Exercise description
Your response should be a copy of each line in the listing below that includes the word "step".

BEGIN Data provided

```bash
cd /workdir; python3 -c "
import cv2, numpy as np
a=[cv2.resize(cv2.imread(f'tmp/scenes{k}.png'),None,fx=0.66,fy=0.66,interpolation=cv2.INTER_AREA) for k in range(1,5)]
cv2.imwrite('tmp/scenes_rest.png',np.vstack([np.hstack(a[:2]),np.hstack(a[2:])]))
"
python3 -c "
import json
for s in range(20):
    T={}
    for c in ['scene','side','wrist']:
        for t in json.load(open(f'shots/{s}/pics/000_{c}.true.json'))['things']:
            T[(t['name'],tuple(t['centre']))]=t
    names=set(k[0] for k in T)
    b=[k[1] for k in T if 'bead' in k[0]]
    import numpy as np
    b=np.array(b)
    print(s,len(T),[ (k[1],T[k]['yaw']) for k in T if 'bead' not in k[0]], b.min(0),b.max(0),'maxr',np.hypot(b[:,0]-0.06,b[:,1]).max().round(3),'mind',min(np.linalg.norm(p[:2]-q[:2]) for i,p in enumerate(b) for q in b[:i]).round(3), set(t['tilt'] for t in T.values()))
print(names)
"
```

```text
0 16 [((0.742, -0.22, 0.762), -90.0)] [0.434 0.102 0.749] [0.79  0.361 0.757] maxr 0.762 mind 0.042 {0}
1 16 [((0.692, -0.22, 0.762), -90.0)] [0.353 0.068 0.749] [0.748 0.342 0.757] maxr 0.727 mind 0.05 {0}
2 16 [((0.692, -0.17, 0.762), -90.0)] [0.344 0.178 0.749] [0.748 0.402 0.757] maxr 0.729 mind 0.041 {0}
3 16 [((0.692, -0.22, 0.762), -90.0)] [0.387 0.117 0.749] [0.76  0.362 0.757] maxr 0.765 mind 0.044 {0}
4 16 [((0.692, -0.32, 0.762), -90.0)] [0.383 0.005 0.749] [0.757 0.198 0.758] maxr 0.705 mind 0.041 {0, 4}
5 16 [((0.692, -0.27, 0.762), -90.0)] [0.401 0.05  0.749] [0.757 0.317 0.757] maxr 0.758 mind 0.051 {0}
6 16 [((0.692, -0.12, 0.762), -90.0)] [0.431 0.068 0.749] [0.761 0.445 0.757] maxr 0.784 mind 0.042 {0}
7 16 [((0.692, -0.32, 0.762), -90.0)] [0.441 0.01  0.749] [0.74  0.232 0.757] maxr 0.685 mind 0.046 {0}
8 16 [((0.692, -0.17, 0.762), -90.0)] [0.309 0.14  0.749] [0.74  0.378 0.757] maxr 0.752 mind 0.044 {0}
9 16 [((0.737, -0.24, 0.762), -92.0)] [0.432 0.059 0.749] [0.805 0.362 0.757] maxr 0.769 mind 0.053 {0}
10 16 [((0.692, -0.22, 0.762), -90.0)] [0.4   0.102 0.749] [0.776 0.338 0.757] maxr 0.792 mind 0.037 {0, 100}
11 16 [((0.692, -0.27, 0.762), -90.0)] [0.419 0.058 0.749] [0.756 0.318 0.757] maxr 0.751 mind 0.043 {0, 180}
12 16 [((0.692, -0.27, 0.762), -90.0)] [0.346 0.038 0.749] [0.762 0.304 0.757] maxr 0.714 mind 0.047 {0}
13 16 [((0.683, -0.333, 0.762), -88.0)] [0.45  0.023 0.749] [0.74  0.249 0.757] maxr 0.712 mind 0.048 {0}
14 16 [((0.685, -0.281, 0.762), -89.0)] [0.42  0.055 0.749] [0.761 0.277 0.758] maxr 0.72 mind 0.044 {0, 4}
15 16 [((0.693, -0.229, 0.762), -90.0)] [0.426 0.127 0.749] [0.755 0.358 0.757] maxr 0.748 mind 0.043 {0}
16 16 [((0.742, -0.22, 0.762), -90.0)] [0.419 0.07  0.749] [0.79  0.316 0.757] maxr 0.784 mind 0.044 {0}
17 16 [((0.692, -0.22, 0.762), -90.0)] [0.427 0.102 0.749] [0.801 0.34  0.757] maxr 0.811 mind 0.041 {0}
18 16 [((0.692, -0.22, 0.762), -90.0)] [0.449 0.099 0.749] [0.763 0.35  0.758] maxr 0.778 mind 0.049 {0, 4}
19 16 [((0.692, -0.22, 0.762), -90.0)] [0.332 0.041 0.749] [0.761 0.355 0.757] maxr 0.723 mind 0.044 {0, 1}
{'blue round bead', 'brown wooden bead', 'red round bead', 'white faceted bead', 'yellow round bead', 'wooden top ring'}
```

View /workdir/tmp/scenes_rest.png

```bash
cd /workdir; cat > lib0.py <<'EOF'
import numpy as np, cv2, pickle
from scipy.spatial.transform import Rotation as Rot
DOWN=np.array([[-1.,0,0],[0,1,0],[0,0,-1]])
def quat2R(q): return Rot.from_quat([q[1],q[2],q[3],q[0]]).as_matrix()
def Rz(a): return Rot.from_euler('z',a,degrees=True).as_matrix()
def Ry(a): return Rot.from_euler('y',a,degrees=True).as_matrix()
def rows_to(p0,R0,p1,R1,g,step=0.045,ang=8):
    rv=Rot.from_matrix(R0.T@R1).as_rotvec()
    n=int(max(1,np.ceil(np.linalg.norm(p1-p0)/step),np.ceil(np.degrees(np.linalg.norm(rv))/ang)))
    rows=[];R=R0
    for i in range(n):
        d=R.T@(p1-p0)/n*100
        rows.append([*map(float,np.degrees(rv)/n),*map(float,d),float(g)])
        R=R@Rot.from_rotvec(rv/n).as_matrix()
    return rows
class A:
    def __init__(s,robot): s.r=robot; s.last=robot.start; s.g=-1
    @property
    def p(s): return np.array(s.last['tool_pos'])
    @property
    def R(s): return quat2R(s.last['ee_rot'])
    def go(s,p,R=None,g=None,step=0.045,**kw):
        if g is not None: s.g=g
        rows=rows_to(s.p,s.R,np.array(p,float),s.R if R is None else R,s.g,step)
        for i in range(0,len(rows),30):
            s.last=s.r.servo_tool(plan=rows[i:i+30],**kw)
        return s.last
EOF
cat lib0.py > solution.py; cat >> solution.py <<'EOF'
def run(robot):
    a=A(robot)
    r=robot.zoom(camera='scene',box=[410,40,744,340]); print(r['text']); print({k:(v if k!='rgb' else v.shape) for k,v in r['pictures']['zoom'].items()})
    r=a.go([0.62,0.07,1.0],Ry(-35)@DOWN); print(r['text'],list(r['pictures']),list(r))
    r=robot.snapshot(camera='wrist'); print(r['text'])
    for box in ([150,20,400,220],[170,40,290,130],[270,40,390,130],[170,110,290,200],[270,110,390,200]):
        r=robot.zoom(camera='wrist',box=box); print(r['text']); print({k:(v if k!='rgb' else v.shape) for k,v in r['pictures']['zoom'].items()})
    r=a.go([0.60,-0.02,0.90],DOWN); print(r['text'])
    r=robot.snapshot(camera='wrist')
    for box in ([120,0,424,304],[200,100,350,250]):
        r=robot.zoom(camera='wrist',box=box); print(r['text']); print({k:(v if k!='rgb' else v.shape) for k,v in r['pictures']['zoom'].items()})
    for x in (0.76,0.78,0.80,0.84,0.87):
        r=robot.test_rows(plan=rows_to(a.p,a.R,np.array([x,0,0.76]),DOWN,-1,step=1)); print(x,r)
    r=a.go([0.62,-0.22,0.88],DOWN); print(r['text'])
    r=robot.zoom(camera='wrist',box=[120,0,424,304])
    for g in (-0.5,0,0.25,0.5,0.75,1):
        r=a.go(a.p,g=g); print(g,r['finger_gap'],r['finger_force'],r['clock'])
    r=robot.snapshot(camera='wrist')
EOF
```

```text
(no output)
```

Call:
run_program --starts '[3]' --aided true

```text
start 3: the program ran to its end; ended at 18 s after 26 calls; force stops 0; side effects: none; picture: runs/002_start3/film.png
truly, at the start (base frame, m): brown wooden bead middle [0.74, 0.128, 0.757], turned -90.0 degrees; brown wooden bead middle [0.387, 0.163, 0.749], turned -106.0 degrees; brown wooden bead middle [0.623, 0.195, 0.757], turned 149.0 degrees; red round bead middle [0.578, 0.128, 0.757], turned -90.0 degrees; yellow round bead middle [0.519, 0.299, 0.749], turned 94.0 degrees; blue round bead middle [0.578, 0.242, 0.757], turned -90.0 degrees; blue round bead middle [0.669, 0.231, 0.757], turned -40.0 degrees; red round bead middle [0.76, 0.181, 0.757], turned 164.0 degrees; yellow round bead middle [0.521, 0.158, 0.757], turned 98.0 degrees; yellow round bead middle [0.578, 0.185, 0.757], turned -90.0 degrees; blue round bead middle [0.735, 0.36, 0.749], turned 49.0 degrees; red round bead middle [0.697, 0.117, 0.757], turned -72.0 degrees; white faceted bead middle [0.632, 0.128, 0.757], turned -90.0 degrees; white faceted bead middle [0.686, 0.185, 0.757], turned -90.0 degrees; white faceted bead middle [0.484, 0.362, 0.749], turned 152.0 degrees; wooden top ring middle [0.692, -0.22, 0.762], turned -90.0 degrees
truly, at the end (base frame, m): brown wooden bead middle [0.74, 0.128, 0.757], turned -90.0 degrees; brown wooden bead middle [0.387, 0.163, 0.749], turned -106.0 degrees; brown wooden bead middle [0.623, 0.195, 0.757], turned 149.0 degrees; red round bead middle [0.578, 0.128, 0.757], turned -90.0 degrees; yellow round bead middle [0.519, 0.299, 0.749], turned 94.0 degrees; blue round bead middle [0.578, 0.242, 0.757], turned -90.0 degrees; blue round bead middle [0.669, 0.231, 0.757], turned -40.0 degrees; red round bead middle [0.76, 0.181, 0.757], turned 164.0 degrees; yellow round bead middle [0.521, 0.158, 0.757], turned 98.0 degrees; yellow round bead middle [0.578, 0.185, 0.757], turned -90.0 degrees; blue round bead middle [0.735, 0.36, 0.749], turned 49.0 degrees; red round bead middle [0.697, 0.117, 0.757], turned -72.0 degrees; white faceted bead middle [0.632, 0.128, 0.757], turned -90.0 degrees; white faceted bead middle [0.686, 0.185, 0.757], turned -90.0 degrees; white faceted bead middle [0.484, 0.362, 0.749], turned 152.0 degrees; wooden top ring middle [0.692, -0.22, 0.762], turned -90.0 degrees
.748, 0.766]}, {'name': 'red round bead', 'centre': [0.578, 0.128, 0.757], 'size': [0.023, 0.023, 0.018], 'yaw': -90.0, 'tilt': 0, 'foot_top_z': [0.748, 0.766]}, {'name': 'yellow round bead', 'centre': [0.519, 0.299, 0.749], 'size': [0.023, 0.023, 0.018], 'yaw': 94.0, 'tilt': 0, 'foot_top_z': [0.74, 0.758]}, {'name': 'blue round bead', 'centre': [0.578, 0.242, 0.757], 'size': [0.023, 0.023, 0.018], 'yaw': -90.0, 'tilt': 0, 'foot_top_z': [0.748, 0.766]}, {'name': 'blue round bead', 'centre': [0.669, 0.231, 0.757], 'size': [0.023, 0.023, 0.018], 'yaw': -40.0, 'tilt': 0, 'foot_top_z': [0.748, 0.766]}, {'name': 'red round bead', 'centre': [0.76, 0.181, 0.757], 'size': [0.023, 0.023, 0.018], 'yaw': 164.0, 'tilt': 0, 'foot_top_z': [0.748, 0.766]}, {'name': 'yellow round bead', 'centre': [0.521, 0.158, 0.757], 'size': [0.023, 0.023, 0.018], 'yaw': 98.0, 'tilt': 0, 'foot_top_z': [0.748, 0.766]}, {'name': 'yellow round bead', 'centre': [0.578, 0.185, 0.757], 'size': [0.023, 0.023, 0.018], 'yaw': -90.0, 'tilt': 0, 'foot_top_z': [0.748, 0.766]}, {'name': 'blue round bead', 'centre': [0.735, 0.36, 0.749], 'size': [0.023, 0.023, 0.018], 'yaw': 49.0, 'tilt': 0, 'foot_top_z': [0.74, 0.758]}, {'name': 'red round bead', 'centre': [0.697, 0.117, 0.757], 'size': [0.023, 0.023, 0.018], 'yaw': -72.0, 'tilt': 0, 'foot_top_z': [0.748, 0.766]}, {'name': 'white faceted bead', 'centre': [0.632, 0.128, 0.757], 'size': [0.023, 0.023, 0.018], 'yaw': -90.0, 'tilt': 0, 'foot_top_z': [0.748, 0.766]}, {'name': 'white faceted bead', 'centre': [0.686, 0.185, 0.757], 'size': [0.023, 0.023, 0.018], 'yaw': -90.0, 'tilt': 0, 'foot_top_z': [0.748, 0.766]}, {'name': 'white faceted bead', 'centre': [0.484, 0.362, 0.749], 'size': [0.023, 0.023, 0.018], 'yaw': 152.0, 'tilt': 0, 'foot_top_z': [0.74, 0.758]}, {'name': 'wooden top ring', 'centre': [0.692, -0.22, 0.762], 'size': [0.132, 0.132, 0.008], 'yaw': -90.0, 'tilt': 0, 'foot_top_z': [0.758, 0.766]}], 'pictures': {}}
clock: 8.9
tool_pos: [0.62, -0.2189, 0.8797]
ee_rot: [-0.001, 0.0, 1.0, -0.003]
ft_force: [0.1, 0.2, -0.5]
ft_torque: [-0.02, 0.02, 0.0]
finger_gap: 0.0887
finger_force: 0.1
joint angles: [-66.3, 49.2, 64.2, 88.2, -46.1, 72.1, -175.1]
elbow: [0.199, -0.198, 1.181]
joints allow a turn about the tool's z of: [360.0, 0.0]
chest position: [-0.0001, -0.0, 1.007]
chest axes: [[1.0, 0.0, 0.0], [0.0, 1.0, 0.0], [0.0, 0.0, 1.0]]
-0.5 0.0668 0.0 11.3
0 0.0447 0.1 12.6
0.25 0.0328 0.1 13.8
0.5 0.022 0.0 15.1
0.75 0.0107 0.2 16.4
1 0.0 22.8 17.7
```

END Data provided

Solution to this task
def rows_to(p0,R0,p1,R1,g,step=0.045,ang=8):
    n=int(max(1,np.ceil(np.linalg.norm(p1-p0)/step),np.ceil(np.degrees(np.linalg.norm(rv))/ang)))
    def go(s,p,R=None,g=None,step=0.045,**kw):
        rows=rows_to(s.p,s.R,np.array(p,float),s.R if R is None else R,s.g,step)
        r=robot.test_rows(plan=rows_to(a.p,a.R,np.array([x,0,0.76]),DOWN,-1,step=1)); print(x,r)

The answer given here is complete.